In a country where everything is hyperpolarized and parties blindly fall in line, it’s hard to remember that in 1974 Republicans voted with Democrats to subpoena then-President Richard Nixon and to approve the articles of impeachment over his involvement with the Watergate break-in and subsequent coverup. That same year, the American trust in the media stood at 70 percent; today that number is 34 percent.

The problem, of course, is that the perception of the initial Trump indictment being viewed as political is not about short term gains or losses in the polls.
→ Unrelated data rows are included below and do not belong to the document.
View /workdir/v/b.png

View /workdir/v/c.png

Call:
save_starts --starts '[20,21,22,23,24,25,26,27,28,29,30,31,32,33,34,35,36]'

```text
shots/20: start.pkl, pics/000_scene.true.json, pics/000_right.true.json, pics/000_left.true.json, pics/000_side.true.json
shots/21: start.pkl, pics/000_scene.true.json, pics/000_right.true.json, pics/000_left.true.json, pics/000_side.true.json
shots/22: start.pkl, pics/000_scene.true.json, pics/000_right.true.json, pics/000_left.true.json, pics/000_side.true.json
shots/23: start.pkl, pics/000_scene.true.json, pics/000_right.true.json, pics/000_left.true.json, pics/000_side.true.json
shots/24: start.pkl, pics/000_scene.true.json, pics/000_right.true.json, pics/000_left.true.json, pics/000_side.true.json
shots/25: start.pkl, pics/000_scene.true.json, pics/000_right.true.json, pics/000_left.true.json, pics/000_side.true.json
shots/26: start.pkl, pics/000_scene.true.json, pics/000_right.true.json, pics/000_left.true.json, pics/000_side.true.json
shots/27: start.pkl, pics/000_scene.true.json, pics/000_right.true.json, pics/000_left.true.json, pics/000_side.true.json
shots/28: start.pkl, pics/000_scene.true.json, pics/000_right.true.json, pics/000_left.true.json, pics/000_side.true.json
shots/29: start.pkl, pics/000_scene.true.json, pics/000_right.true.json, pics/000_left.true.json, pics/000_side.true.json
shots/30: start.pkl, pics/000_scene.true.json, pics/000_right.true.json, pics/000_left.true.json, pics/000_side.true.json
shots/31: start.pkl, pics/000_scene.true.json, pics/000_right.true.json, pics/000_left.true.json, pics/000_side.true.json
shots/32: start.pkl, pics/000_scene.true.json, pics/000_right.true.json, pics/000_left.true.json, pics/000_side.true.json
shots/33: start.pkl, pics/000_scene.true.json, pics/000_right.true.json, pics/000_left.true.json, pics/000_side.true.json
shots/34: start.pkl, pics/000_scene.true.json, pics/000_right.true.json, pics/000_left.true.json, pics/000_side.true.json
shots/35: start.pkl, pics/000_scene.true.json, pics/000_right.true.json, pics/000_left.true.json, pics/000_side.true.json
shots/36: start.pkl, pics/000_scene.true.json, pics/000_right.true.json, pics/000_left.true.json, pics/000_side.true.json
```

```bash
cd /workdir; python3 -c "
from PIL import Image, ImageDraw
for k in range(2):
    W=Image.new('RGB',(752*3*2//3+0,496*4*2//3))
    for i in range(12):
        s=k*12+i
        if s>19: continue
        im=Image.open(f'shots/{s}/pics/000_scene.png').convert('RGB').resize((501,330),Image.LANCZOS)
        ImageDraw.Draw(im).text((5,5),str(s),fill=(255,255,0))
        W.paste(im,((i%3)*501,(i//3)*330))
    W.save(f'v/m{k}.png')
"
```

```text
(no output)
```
It’s that it undermines the very real cases that are in the pipeline, cases that raise questions about whether or not the President of the United States, sworn to uphold and defend the constitution, engaged in treason, attempted to overthrow a duly elected government, or meddle with the sanctity of the electoral process.

The investigations being conducted on Jan. 6 and election interference in Georgia are of such great institutional import that they test the very fiber of democracy and the Constitution of the United States. And for democracy to continue functioning, we need the buy-in of the American people as to both the gravity of these crimes—and that the justice system prosecuting them is free from political influence.

In a lot of ways, it’s not surprising that Jan. 6 happened. People fundamentally haven’t trusted the system for years—Trump’s election proved that. He then spent his term actively eroding faith in institutions that are the pillars of our democracy. The answer is not to erode it further; we should all be working towards restoring that faith. Without it, the entire system falls apart.

George Washington knew that.

Let’s hope the rest of us wake up to it soon, or we’ll be in for the real storm.